« Verrouillez vos portes » : La drôle intrigante

La première de Verrouillez vos portes était présentée à la salle 2320 du pavillon Alphonse-Desjardins le 11 mars dernier. Avec sa nouvelle programmation, Les Treize souhaite effectuer un virage, apprend-t-on dans leur communiqué de presse. Eh bien, mission accomplie, car avec Verrouillez vos portes, l’étonnement était au rendez-vous !

Lorsque les préposés à la billetterie nous ont dit que « quelqu’un viendrait bientôt nous chercher », on se doutait bien que Les Treize nous avait concocté quelque chose de particulier. Même avant le début de la pièce, on avait de quoi être interloqué : l’intemporel programme de la soirée avait été troqué contre ce qui ressemblait à s’y méprendre à un horaire de colloque. Date, lieu, noms des conférenciers, titres des conférences, tout y était jusqu’aux commanditaires. La table était mise.

Écrit par le Collectif de l’eau de Javel à la pêche, Verrouillez vos portes nous plonge dans la 72e édition du congrès annuel du Rassemblement des tueurs en série professionnels (RTSP).
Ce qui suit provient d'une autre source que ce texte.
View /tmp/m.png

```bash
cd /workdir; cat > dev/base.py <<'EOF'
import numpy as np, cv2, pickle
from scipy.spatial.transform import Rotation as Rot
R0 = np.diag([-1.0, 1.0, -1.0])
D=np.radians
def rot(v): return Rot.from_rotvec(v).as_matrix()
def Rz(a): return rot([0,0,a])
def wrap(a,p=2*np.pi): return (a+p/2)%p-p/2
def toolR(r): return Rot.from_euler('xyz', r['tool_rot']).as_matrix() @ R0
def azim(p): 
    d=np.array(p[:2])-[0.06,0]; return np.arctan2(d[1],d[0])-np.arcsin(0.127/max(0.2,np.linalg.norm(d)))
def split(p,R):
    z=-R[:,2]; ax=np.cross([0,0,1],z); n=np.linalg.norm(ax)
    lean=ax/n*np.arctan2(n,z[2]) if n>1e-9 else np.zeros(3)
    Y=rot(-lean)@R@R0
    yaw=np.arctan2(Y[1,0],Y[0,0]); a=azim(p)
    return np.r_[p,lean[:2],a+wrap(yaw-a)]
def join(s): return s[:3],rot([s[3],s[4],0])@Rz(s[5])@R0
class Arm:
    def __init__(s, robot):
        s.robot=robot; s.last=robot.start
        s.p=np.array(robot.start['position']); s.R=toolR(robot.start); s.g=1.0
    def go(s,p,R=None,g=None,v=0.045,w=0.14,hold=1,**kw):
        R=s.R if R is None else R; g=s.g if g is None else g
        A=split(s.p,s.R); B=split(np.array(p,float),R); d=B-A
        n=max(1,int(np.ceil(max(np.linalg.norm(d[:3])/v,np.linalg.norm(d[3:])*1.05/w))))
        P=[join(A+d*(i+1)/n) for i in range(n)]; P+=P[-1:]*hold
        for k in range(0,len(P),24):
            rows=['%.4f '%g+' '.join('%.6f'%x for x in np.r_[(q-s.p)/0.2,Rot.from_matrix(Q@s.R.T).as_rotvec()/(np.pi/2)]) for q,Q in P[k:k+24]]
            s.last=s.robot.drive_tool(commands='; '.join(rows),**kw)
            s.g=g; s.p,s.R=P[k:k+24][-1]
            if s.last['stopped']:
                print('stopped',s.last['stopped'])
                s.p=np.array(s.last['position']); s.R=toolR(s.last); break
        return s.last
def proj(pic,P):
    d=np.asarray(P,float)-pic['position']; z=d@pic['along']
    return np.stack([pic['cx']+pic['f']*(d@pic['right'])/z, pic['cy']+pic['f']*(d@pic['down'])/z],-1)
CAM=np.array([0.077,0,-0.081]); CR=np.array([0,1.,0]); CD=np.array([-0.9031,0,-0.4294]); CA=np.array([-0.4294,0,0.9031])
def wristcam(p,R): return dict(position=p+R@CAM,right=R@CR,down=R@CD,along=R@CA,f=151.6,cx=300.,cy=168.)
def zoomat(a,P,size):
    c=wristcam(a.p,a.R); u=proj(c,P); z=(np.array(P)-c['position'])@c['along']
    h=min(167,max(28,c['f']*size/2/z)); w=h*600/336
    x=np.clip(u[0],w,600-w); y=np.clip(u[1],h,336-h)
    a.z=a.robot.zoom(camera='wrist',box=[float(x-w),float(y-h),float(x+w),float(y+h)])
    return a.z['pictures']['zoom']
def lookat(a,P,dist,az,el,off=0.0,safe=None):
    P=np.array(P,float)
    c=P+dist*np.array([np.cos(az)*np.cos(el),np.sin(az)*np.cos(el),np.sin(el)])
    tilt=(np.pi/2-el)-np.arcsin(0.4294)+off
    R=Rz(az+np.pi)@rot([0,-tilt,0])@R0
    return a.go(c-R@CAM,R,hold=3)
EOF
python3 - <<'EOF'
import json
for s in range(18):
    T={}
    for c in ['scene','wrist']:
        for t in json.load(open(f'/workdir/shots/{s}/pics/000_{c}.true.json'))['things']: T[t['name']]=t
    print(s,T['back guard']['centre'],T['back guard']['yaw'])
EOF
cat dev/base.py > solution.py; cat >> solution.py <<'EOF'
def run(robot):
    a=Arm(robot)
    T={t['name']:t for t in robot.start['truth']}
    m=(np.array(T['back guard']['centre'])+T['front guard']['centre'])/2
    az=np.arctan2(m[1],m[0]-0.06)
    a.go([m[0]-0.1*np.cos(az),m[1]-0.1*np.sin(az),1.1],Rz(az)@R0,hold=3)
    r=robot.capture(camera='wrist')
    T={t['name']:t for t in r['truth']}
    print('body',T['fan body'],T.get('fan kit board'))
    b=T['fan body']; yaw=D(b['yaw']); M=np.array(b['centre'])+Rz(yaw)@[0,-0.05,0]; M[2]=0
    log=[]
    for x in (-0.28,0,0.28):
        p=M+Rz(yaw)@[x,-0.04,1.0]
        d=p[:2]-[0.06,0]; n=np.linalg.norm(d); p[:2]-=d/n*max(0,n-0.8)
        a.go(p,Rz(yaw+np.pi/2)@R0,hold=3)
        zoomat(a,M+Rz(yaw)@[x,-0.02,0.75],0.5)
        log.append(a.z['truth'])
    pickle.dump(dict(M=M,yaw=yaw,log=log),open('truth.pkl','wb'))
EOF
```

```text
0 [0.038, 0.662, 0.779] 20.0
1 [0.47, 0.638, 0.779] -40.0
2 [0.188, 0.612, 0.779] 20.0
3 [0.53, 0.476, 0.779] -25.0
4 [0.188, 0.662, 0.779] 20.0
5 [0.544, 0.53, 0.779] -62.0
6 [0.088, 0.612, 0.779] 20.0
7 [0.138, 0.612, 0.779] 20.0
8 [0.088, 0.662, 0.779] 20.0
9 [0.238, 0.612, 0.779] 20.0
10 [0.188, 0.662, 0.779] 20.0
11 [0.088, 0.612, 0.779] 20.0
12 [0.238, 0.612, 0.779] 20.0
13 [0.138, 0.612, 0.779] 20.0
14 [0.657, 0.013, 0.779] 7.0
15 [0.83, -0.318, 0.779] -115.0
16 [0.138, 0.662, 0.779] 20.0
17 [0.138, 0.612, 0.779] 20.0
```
Ce sont donc dix tueurs en série qui se rencontrent pour échanger des astuces dans le but de peaufiner leur « art ». Cette année, ils vivent un douloureux échec : les tueurs en série se retrouvent au bas de la liste mondiale des causes de mortalité.

Une expérience immersive

Les points forts de la pièce résident dans sa mise en scène décadente et délicieuse. À l’arrivée, un conférencier — un comédien, on le devine bien — nous invite à déposer notre manteau à l’endroit approprié et à prendre muffin et boisson sur une table mise à notre disposition. Tout au long de la pièce, les comédiens se faufilent entre les spectateurs, s’adressant parfois à eux ou se tapissant dans l’ombre. Le metteur en scène, Guy Langlois, a pris beaucoup de liberté et c’est tant mieux.

Aucune fausse note pour les comédiens. Chacun joue son rôle à la perfection, brillant par son jeu. Si les clichés abondent – l’artiste narcissique (Martin Nowacki), le psychologue pragmatique (Mathieu Ladouceur), la mère étouffante (Andréanne Béland), etc. – ils sont tempérés par l’originalité du propos. Investissant tant la spatialité que l’espace sonore, ils parlent fort, crient, s’affirment, se disputent; les passions sont exacerbées. En résulte une étrange cacophonie qui rend parfois difficile la compréhension des comédiens.

Même si le texte semble avoir tout pour plaire, il demeure malheureusement le maillon faible de la pièce. La courbe dramatique manque de régularité, le texte est parfois inégal et on sent que l’intrigue est assez mince. On reste sur notre faim puisque le texte pose beaucoup de questions sans jamais vraiment donner de réponse.

Somme toute, avec Verrouillez vos portes, Les Treize présente beaucoup plus qu’une pièce de théâtre: c’est une expérience en soi. L’exercice est très rafraîchissant et nous rappelle que le théâtre peut être un beau laboratoire d’expérimentation et de création.